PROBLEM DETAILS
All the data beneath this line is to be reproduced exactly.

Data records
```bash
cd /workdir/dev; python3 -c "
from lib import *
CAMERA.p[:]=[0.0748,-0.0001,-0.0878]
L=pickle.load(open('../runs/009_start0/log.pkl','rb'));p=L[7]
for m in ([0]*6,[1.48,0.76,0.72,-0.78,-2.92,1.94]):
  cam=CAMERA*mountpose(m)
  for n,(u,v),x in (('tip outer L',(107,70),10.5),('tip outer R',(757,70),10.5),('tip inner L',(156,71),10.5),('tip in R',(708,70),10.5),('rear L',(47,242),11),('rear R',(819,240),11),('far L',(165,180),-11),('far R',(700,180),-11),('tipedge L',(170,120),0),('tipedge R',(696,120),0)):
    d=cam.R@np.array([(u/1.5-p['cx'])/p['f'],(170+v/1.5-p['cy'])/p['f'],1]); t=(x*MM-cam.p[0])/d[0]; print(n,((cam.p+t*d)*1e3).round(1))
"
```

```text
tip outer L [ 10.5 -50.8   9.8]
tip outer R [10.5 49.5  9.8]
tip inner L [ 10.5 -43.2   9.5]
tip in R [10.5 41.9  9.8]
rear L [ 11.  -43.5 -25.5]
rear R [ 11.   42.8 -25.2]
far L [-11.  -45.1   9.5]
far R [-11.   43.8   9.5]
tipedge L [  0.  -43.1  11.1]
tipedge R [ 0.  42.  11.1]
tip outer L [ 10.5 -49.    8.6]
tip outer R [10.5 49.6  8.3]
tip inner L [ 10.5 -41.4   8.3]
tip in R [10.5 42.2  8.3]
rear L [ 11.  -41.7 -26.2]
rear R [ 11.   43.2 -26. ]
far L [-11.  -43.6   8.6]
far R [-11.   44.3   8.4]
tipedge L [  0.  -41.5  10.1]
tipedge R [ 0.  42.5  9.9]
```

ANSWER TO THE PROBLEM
```bash
cd /workdir/dev; python3 -c "
from lib import *
CAMERA.p[:]=[0.0748,-0.0001,-0.0878]
L=pickle.load(open('../runs/009_start0/log.pkl','rb'));p=L[7]
for m in ([0]*6,[1.48,0.76,0.72,-0.78,-2.92,1.94]):
  cam=CAMERA*mountpose(m)
  for n,(u,v),x in (('tip outer L',(107,70),10.5),('tip outer R',(757,70),10.5),('tip inner L',(156,71),10.5),('tip in R',(708,70),10.5),('rear L',(47,242),11),('rear R',(819,240),11),('far L',(165,180),-11),('far R',(700,180),-11),('tipedge L',(170,120),0),('tipedge R',(696,120),0)):
    d=cam.R@np.array([(u/1.5-p['cx'])/p['f'],(170+v/1.5-p['cy'])/p['f'],1]); t=(x*MM-cam.p[0])/d[0]; print(n,((cam.p+t*d)*1e3).round(1))
"
```

```text
tip outer L [ 10.5 -50.8   9.8]
tip outer R [10.5 49.5  9.8]
tip inner L [ 10.5 -43.2   9.5]
tip in R [10.5 41.9  9.8]
rear L [ 11.  -43.5 -25.5]
rear R [ 11.   42.8 -25.2]
far L [-11.  -45.1   9.5]
far R [-11.   43.8   9.5]
tipedge L [  0.  -43.1  11.1]
tipedge R [ 0.  42.  11.1]
tip outer L [ 10.5 -49.    8.6]
tip outer R [10.5 49.6  8.3]
tip inner L [ 10.5 -41.4   8.3]
tip in R [10.5 42.2  8.3]
rear L [ 11.  -41.7 -26.2]
rear R [ 11.   43.2 -26. ]
far L [-11.  -43.6   8.6]
far R [-11.   44.3   8.4]
tipedge L [  0.  -41.5  10.1]
tipedge R [ 0.  42.5  9.9]
```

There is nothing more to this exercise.